I have mixed feelings about this. There always have been and always will be people who are dead set against hunting. I don't think there's any point in dealing with people like that. It probably just makes them happy when they see us get aroused, like someone is finally paying some attention to them.
And if you do decide to react to what they're saying, like a rebuttal letter to the editor, you have to be careful how you phrase it. Of course, being in California, we get lots of anti-gun press from time to time, and then there's the usual flood of reaction from the pro-gun side. Some of the letters they publish from the pro-gun side probably hurts the pro-gun side more than it helps them. I sort of cringe when I read some of them, and think that some anti-gunner is going to cut it out and use it as an argument as to why more gun control is needed.
So you sort of have to keep your intended audience in mind. You don't need to preach to the choir on the hunting side, and it doesn't do any good to preach to the choir on the anti-hunting side. It's a lot like presidential politics; it's that big group in the middle that really doesn't give a darn about hunting or not that's going to win it or lose it for us.
I'm sure that was the case some years ago when they outlawed mountain lion hunting in California. There never would have been enough votes from the anti-hunting crowd to pass that thing. I think the message never really got to the middle, that mountain lion hunting was going to continue whether sport-hunting was outlawed or not; that it was just a question of whether the state made money by charging people for sport hunting or had to pay professional hunters to cull out mountain lions. Instead the message was how unfair it was to run down the mountain lions with dogs, how nobody hunted them for food, how noble they looked, and where was the sport in that?
So what would be an effective message to those who don't hunt, and never plan to hunt, if you want to preserve hunting? Well, there are several things I can think of:
The group you're aiming at doesn't really think hunting is awful, they just don't want to do it, and they don't want to get shot by accident if they take a walk in the woods.
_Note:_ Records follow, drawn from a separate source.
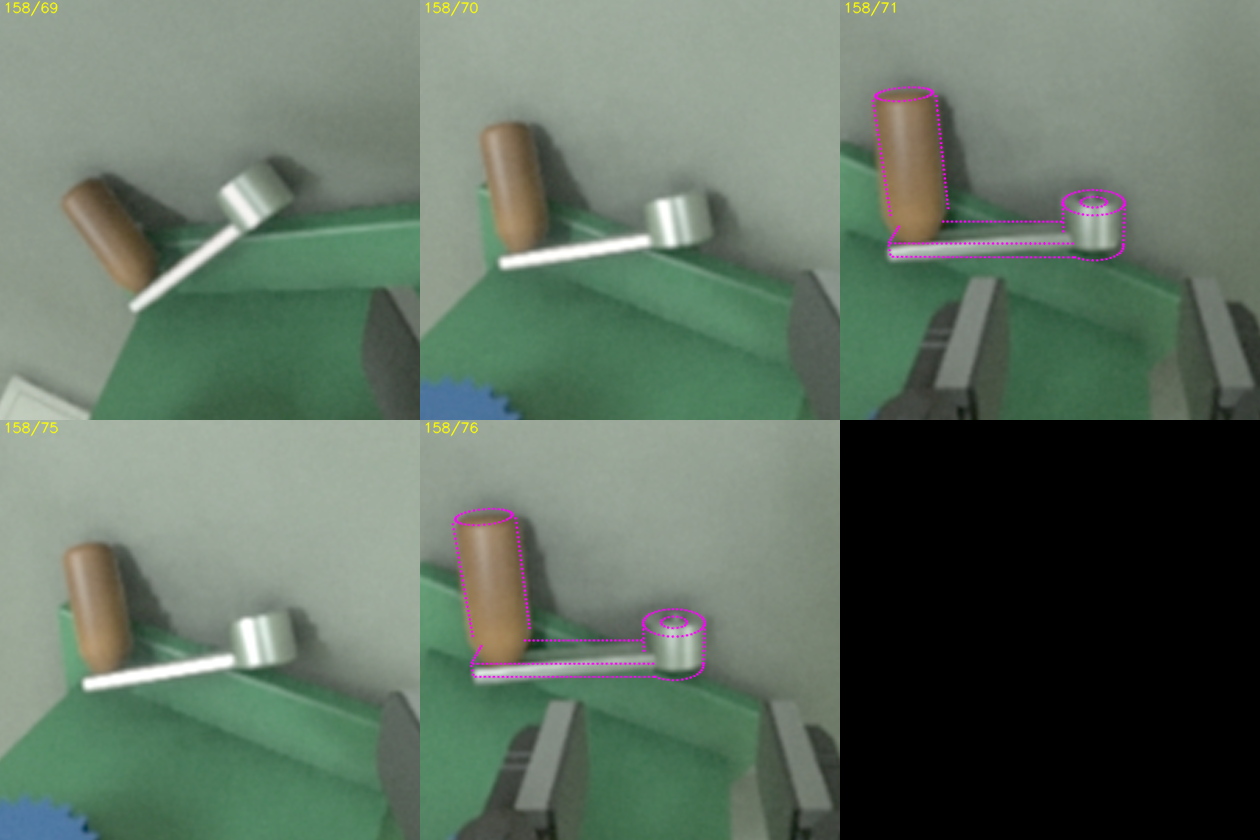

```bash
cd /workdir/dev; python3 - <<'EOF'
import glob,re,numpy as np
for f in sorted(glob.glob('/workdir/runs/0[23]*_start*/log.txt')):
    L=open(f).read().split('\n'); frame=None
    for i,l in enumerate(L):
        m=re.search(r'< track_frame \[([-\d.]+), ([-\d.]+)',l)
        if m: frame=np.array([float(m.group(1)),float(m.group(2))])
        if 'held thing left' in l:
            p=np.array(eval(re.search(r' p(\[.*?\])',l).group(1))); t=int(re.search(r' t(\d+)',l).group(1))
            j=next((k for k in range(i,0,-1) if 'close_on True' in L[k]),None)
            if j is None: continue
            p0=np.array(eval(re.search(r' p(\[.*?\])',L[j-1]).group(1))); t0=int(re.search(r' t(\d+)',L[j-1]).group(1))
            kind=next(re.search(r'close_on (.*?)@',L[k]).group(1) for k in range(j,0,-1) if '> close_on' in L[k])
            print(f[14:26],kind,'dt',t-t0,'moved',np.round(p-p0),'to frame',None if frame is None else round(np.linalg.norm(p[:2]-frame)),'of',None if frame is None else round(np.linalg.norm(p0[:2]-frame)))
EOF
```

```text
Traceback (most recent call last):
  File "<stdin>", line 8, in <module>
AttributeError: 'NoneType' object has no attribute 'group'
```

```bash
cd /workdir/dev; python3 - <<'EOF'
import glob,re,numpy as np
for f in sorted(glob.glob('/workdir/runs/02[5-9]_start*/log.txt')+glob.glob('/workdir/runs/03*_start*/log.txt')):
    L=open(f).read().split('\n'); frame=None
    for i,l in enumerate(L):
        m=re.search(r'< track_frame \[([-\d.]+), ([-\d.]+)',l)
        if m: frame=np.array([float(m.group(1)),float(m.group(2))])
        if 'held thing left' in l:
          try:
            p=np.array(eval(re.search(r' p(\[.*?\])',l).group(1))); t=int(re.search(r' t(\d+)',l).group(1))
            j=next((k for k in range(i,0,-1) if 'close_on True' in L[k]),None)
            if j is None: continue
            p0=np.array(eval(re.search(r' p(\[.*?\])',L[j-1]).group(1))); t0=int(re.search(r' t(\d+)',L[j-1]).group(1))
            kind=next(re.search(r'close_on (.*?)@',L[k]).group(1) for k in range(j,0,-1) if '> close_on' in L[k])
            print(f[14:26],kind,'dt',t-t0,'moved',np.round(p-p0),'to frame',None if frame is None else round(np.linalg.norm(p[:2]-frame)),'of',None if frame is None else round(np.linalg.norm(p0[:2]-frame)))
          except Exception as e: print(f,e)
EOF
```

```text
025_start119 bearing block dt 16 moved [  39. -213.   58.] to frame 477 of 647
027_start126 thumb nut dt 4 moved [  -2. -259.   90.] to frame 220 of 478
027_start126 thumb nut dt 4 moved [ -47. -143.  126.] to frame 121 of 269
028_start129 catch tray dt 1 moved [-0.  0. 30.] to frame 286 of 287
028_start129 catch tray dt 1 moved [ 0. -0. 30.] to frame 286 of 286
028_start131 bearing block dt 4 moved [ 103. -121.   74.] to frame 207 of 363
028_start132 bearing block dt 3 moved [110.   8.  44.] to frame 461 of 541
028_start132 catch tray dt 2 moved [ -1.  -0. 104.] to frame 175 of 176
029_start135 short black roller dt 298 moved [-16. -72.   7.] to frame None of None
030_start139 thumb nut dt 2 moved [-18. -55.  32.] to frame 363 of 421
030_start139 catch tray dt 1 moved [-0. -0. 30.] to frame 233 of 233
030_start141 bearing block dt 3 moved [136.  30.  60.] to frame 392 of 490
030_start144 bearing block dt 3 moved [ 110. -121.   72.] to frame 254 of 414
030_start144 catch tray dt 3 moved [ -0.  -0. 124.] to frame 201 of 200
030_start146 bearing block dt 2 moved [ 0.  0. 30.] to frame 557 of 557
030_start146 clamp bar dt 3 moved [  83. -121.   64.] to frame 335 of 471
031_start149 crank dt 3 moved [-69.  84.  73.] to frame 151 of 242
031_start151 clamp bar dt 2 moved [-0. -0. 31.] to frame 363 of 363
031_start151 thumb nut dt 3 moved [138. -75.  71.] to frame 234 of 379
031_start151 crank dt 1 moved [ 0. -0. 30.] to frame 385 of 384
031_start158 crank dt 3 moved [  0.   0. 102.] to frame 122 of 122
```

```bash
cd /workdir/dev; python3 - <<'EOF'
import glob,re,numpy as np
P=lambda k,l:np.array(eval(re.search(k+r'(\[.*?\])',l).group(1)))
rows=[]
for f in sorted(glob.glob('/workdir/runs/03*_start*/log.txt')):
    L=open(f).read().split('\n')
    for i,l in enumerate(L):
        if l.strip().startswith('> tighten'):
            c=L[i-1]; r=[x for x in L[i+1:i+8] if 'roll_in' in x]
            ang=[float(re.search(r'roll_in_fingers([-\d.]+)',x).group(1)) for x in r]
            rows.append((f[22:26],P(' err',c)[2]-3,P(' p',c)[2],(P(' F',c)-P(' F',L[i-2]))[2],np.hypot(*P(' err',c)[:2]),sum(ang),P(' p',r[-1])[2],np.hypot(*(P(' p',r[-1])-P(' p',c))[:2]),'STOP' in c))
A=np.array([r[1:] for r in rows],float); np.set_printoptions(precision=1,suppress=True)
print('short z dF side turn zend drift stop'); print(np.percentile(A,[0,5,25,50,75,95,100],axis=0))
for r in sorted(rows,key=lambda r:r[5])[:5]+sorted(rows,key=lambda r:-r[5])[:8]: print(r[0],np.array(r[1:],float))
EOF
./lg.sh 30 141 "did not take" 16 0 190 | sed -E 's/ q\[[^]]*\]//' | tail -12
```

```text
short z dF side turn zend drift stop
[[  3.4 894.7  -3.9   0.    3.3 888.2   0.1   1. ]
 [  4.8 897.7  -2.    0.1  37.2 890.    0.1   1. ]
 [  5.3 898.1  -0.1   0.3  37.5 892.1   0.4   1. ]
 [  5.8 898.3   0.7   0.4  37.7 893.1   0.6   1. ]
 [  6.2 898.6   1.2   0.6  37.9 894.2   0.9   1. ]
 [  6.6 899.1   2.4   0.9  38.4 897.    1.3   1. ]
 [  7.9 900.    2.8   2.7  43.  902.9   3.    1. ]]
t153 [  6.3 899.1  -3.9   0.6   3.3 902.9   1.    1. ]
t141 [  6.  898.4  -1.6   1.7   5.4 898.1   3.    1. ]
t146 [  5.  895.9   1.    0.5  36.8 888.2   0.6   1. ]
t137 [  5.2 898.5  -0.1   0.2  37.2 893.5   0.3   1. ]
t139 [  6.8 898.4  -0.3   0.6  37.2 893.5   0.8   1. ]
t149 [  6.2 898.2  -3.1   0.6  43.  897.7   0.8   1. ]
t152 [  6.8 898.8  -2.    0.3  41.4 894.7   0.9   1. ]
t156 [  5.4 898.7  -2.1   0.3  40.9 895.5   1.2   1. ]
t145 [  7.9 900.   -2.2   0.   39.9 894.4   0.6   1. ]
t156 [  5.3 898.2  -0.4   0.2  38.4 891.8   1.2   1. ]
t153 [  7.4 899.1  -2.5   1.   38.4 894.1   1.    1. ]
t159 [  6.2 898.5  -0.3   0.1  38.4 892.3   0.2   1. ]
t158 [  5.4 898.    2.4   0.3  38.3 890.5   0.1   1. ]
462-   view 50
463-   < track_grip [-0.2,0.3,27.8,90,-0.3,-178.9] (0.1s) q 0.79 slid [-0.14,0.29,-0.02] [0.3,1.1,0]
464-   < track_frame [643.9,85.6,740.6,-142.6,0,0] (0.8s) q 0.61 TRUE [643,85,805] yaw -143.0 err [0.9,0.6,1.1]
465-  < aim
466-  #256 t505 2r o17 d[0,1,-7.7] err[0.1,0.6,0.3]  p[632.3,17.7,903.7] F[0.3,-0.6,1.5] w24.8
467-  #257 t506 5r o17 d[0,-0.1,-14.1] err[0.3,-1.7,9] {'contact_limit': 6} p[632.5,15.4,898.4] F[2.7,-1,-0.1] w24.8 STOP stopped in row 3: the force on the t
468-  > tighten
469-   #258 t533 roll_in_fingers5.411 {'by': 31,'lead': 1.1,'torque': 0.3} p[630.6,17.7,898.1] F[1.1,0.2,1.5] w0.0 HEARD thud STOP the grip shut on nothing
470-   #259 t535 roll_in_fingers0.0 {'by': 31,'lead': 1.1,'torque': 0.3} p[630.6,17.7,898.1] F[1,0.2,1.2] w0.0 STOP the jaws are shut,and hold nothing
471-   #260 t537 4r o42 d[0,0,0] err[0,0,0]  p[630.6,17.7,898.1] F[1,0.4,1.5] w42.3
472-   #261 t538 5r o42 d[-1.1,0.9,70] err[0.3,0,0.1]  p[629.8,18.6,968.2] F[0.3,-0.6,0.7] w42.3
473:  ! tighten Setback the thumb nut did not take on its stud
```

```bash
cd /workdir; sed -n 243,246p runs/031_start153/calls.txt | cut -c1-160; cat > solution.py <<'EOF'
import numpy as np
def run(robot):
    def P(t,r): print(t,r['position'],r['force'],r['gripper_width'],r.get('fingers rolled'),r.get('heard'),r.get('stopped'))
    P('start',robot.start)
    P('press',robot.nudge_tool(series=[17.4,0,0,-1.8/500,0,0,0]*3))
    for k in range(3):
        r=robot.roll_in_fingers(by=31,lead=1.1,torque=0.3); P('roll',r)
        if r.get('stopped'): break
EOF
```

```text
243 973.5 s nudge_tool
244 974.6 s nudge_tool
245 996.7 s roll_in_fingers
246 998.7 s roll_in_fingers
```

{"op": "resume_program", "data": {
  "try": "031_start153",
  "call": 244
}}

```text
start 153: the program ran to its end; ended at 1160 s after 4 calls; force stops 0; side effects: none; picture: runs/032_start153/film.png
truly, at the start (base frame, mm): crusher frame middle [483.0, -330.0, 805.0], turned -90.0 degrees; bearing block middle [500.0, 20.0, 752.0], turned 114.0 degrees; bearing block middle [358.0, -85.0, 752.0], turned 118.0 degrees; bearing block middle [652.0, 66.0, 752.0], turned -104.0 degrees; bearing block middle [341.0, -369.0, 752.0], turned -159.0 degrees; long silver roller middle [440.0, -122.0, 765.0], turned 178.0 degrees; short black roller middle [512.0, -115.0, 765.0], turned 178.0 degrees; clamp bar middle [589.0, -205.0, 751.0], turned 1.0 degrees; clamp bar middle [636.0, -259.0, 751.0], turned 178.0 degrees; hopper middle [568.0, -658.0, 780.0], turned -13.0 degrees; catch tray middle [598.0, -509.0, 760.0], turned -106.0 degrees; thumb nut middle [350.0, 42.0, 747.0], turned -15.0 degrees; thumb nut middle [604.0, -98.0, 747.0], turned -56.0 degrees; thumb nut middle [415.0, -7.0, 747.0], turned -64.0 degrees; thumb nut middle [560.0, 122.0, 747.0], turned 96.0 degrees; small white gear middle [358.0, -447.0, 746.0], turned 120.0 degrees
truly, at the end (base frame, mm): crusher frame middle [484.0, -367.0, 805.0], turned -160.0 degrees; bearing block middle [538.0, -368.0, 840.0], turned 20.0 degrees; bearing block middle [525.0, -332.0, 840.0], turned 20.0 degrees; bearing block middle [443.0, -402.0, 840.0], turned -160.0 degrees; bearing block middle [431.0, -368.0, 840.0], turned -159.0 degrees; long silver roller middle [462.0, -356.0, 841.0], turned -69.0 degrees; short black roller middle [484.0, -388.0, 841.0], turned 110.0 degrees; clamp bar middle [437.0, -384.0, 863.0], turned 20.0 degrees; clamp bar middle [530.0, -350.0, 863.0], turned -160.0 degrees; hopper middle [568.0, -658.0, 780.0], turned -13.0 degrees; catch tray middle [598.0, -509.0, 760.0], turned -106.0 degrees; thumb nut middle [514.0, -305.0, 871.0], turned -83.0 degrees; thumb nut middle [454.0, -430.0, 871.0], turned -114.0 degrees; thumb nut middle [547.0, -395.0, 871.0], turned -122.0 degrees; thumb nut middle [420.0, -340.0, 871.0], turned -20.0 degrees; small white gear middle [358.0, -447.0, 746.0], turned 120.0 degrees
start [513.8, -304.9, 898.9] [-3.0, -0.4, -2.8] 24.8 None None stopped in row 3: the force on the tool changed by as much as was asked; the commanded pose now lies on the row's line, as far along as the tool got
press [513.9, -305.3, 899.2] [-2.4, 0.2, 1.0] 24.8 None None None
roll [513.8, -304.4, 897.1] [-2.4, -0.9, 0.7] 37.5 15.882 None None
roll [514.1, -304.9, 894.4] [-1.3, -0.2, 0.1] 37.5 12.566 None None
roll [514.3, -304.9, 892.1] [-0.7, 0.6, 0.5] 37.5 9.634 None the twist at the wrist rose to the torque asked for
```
A lot of people in that group may do other things that are under attack, like motorcycling or even smoking. I think a case can be made for preserving the rights of others in the hope that they will return the favor when it comes to your rights.
Another angle is gun ownership in general. While most of the gun owners in California don't hunt, I can guarantee you that they feel very strongly about their right to own guns for self-protection, and despite a few enclaves on the coast, still are very much in the majority in California. If any move to oppose a ban on hunting is linked with the right to bear arms, you will get a lot more support than if you limited your appeal to hunters. And I doubt that you will find many people who are rabidly anti-hunting among those who want to own firearms for self-protection.
As far as bow hunting in particular is concerned, I have to relate a humorous story. For years, people in Marin county, just north of San Francisco, have had a deer problem. There are far too many people around there to have a rifle season. I have visited people in Marin county who are the typical vegetarian hot-tubbing liberals you might imagine, who have begged me to bring my bow and shoot some of the deer that were eating their precious shrubery. I have declined, because I don't want to end up in jail, but I have been tempted. One of my friends, some years ago, was head of California Fish and Game, and got tired of the complaints from Marin county people of the deer problems up there. He proposed a bow season for Marin county. His proposal was raked over the coals, of course, and I think they decided to offer the deer free condoms instead, but he thought a deer season in Marin county would have been a good idea, and so do I.